Also in Roy v. 1216393 Ontario Inc., 2011 BCCA 500, which is discussed in the previous post, the court briefly considered what is necessary to prove a fraudulent misrepresentation claim. The trial judge dismissed the claim finding that although the plaintiffs proved a misrepresentation made with the intent to deceive them, "the evidence does not establish, on the balance of probabilities, the false statement materially induced the plaintiffs to act to their detriment”.

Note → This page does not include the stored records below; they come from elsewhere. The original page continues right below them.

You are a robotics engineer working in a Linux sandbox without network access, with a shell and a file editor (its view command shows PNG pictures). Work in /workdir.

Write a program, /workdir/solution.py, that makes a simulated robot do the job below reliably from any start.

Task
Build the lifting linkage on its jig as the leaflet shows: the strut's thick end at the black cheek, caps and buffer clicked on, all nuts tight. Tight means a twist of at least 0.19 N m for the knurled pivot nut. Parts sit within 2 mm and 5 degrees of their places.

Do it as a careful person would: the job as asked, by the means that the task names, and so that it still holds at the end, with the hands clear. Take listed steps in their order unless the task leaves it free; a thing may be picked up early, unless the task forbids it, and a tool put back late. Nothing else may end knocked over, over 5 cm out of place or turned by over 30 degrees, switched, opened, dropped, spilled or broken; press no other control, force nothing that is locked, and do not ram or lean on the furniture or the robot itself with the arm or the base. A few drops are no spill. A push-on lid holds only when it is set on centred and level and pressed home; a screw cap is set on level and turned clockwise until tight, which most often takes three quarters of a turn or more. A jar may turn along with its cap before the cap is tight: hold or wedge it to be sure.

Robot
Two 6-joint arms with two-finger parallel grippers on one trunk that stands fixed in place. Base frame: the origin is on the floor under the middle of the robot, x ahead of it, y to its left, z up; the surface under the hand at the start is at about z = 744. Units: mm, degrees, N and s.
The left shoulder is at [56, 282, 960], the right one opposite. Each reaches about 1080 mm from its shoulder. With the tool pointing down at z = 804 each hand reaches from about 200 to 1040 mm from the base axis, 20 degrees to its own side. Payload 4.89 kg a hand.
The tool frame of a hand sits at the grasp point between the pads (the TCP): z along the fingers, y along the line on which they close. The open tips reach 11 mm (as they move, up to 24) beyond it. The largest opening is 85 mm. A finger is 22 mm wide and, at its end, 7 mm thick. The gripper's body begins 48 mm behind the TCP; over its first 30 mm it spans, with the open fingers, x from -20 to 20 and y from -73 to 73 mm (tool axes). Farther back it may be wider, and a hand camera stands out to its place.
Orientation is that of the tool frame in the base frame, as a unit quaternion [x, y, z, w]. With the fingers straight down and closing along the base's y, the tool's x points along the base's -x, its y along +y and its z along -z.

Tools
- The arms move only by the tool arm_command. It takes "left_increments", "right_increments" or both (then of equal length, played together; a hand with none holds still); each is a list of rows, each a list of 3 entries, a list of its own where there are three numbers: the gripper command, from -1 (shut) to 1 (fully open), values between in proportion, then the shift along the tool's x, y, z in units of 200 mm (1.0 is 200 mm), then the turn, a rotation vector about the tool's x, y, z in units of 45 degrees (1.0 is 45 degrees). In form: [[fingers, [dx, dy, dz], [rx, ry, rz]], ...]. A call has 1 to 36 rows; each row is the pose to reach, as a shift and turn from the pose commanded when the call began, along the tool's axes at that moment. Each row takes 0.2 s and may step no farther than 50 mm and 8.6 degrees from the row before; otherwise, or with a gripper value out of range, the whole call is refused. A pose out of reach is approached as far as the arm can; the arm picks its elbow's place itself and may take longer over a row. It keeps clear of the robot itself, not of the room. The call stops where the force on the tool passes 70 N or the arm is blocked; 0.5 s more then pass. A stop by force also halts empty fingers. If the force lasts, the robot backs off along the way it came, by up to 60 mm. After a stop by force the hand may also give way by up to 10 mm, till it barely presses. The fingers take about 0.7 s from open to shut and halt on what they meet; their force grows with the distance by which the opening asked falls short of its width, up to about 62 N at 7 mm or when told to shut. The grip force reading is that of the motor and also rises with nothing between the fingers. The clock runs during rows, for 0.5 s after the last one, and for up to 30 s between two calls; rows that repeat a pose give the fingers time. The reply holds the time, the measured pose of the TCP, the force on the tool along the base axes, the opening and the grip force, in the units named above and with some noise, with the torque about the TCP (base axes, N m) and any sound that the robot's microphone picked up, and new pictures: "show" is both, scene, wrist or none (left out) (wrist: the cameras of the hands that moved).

The court allowed the plaintiffs' appeal and sent the matter for a new trial, finding that the law in British Columbia is that "intention, materiality and causation of loss are proven, the burden of proving non-reliance shifts to the defendant":
 However, it appears that in reaching his conclusion, the judge was not satisfied that the plaintiffs discharged the burden of proof because he stated that the evidence did not establish “on the balance of probabilities” that the plaintiffs were induced to act to their detriment. The judge’s attention was not drawn to the decision of this Court in Sidhu Estate v. Bains, 1996 CanLII 3332 (BC CA),  10 W.W.R. 590, 25 B.C.L.R. (3d) 41 (C.A.), where, after reviewing the two lines of competing authority, Mr. Justice Finch (as he then was), on behalf of the Court, concluded:
 I think the preferred view of the law in Canada is that once intention, materiality and causation of loss are proven, the burden of proving non-reliance shifts to the defendant. Hence, the onus had shifted to Mr. Kretschmer to prove that the plaintiffs did not rely on his false statement to their detriment. On my reading of his reasons, I am not persuaded that the judge would necessarily have reached the same conclusion if he had appreciated that the onus was on Mr. Kretschmer.
 I would allow the cross appeal and direct that the new trial deal with the issue of Mr. Kretschmer’s liability as well as the Vendor’s liability.